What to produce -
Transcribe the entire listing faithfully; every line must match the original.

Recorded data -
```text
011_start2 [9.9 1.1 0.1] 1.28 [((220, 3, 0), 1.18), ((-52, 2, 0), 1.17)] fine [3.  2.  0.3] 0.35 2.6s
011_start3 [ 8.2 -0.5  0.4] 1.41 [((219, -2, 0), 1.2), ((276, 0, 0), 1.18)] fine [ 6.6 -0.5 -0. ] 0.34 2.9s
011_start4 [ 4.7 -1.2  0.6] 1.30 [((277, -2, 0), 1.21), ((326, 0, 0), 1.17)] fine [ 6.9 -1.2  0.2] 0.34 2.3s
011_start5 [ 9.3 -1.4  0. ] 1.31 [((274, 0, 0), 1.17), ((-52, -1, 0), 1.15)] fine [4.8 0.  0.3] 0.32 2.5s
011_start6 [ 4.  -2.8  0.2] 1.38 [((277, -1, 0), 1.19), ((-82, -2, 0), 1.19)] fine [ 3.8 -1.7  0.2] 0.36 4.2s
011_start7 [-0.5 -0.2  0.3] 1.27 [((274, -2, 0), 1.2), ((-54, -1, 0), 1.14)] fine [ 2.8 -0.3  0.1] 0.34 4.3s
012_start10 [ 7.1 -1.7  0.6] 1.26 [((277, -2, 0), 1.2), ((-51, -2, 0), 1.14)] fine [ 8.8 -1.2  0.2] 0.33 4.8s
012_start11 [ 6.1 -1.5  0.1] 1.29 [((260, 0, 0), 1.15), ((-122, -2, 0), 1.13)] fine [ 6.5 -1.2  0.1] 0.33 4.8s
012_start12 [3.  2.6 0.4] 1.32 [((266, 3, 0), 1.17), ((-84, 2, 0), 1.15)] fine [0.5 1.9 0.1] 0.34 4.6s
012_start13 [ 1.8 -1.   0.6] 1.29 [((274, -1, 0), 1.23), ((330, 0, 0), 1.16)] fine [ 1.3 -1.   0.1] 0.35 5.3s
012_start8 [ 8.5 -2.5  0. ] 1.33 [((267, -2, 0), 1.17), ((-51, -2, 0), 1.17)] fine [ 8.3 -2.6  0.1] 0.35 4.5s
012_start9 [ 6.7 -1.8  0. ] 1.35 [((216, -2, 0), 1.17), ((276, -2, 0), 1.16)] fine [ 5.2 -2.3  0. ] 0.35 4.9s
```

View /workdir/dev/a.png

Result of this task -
```text
011_start2 [9.9 1.1 0.1] 1.28 [((220, 3, 0), 1.18), ((-52, 2, 0), 1.17)] fine [3.  2.  0.3] 0.35 2.6s
011_start3 [ 8.2 -0.5  0.4] 1.41 [((219, -2, 0), 1.2), ((276, 0, 0), 1.18)] fine [ 6.6 -0.5 -0. ] 0.34 2.9s
011_start4 [ 4.7 -1.2  0.6] 1.30 [((277, -2, 0), 1.21), ((326, 0, 0), 1.17)] fine [ 6.9 -1.2  0.2] 0.34 2.3s
011_start5 [ 9.3 -1.4  0. ] 1.31 [((274, 0, 0), 1.17), ((-52, -1, 0), 1.15)] fine [4.8 0.  0.3] 0.32 2.5s
011_start6 [ 4.  -2.8  0.2] 1.38 [((277, -1, 0), 1.19), ((-82, -2, 0), 1.19)] fine [ 3.8 -1.7  0.2] 0.36 4.2s
011_start7 [-0.5 -0.2  0.3] 1.27 [((274, -2, 0), 1.2), ((-54, -1, 0), 1.14)] fine [ 2.8 -0.3  0.1] 0.34 4.3s
012_start10 [ 7.1 -1.7  0.6] 1.26 [((277, -2, 0), 1.2), ((-51, -2, 0), 1.14)] fine [ 8.8 -1.2  0.2] 0.33 4.8s
012_start11 [ 6.1 -1.5  0.1] 1.29 [((260, 0, 0), 1.15), ((-122, -2, 0), 1.13)] fine [ 6.5 -1.2  0.1] 0.33 4.8s
012_start12 [3.  2.6 0.4] 1.32 [((266, 3, 0), 1.17), ((-84, 2, 0), 1.15)] fine [0.5 1.9 0.1] 0.34 4.6s
012_start13 [ 1.8 -1.   0.6] 1.29 [((274, -1, 0), 1.23), ((330, 0, 0), 1.16)] fine [ 1.3 -1.   0.1] 0.35 5.3s
012_start8 [ 8.5 -2.5  0. ] 1.33 [((267, -2, 0), 1.17), ((-51, -2, 0), 1.17)] fine [ 8.3 -2.6  0.1] 0.35 4.5s
012_start9 [ 6.7 -1.8  0. ] 1.35 [((216, -2, 0), 1.17), ((276, -2, 0), 1.16)] fine [ 5.2 -2.3  0. ] 0.35 4.9s
```

View /workdir/dev/a.png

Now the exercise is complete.